A New Data-Driven Model for Vehicle and Pedestrian Safety: Statistical Approach Based on Spatial Decision-Making

Abstract

Minimizing the losses that occur after traffic accidents is a primary duty for all humanity. To do so, it is necessary to examine and analyse the potential risk factors that affect the severity of traffic accidents. In this article, a new spatial decision-making-based statistical solution methodology is proposed to determine the accident risk factors that occur in three different accident types using 5-year (2015-2019) accident data. (i) 22 independent variables and 157 sub-variables were determined for the traffic accident categories where vehicle-vehicle, vehicle-pedestrian and vehicle-other collision types occurred, (ii) the fuzzy simple weight calculation method was preferred to determine the effects of risk factors on accident categories, (iii) spatial analyses of risk factors were provided via geographical information system and combined with the obtained effect values, (iv) the current effect of risk factors on accident categories was tested with the multinomial logistic regression model.
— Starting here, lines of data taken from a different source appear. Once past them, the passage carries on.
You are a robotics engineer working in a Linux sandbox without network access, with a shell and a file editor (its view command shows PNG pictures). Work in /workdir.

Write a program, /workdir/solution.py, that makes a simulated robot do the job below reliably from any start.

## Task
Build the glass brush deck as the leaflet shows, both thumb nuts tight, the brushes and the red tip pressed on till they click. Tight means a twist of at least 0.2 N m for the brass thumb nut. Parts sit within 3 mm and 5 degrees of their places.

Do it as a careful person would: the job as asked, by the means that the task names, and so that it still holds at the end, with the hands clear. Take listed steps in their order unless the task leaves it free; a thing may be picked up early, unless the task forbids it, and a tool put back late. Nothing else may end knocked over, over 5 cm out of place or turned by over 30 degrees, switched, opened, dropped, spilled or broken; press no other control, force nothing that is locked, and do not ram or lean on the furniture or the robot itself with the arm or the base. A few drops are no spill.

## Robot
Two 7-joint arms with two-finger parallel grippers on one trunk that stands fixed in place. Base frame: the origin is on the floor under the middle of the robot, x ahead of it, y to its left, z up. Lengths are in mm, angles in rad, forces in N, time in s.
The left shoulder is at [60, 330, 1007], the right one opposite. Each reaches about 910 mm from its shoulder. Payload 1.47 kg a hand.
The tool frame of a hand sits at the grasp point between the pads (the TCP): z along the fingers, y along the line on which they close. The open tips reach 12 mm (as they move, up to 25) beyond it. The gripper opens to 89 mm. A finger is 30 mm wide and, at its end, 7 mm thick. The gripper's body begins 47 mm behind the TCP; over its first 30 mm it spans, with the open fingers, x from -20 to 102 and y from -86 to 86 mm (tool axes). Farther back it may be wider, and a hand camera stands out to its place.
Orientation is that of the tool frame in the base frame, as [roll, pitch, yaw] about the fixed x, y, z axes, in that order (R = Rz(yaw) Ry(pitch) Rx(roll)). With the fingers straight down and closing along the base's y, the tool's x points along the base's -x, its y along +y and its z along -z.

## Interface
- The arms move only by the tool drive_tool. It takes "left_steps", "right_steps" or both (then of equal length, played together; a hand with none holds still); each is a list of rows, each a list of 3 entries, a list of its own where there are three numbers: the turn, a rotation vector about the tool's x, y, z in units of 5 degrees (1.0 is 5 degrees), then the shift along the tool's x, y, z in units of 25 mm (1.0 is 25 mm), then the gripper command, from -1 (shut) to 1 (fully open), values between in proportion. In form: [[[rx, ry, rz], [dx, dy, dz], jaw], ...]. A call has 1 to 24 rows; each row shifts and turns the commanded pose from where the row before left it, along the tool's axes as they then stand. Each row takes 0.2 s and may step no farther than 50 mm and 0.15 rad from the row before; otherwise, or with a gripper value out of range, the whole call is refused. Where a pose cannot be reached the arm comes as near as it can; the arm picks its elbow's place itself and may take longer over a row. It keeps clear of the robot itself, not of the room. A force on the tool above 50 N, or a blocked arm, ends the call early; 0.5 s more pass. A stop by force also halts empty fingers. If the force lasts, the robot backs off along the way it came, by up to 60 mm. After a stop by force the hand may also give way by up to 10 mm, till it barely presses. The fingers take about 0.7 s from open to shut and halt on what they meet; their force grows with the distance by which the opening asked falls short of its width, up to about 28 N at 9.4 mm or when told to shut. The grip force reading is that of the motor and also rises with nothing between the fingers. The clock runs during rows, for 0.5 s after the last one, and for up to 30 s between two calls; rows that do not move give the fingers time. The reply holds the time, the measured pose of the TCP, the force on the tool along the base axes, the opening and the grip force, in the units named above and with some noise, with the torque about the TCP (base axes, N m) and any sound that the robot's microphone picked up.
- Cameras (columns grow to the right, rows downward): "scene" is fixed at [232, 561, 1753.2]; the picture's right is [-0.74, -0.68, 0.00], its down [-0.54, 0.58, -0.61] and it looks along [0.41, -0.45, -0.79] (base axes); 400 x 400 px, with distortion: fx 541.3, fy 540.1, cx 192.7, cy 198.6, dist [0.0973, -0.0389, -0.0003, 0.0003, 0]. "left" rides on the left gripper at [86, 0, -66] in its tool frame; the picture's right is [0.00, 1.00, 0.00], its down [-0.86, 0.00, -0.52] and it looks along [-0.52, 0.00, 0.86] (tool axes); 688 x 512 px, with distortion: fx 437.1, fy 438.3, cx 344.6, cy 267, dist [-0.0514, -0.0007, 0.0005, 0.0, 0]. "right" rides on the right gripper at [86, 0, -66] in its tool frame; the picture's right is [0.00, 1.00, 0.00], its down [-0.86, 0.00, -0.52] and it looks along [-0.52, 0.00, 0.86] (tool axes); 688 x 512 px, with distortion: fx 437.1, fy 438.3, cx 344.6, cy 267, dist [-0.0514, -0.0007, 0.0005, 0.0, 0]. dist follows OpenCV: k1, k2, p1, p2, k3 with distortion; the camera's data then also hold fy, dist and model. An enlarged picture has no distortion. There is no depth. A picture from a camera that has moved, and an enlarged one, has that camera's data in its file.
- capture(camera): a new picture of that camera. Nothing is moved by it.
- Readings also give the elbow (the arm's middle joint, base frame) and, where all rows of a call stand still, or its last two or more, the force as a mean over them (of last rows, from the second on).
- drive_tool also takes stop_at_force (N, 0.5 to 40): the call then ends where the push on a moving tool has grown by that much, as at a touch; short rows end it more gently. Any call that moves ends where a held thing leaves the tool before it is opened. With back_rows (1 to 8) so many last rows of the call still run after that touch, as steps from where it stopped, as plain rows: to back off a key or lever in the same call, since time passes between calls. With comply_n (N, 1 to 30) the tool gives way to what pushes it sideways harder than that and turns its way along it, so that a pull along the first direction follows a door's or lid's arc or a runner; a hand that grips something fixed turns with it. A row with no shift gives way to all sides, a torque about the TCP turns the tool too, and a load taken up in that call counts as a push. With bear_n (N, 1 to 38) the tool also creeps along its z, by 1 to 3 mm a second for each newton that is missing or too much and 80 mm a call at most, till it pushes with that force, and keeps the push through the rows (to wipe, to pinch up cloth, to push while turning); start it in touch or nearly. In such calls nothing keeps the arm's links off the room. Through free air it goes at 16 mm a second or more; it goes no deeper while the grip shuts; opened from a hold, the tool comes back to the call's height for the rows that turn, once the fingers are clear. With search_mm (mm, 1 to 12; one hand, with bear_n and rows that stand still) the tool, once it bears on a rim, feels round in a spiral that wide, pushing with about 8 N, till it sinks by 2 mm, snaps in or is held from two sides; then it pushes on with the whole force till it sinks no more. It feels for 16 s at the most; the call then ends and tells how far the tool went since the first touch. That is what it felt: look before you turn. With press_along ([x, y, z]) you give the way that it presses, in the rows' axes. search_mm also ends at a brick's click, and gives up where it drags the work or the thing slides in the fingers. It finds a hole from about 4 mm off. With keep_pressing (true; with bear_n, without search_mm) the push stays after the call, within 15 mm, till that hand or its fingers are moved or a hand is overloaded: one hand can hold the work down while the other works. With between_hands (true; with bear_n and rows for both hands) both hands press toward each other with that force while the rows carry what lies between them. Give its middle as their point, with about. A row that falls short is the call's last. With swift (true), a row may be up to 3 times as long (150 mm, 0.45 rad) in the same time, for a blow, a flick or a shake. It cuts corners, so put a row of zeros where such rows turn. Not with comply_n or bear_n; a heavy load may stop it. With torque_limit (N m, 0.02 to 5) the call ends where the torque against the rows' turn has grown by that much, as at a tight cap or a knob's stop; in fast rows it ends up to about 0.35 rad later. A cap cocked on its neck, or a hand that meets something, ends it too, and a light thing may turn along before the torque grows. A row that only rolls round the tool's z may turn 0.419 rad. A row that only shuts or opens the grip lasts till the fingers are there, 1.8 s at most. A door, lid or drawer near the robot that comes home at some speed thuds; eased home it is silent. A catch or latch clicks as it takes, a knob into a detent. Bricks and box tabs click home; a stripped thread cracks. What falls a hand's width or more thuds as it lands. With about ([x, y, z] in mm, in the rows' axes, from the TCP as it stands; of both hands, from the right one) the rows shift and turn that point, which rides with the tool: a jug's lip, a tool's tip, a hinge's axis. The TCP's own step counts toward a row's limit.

The multinomial logistic regression model results revealed a strong model fit (McFadden R2 = 0.749) and identified the variables that significantly increase or decrease the probability of each crash type compared to the reference category. For instance, while the geo-intersection had the highest effect for vehicle-vehicle crashes, the pedestrian defect had the highest impact for vehicle-pedestrian crashes. Spatial analysis results also showed that accident severity tends to be higher in the western, southern, and central regions of T & uuml;rkiye. The proposed methodology offers a comprehensive framework that supports evidence-based policy development for improving traffic safety. The resulting findings serve as a guide for local administrators, policy makers, and traffic safety experts with regard to vehicle and pedestrian safety.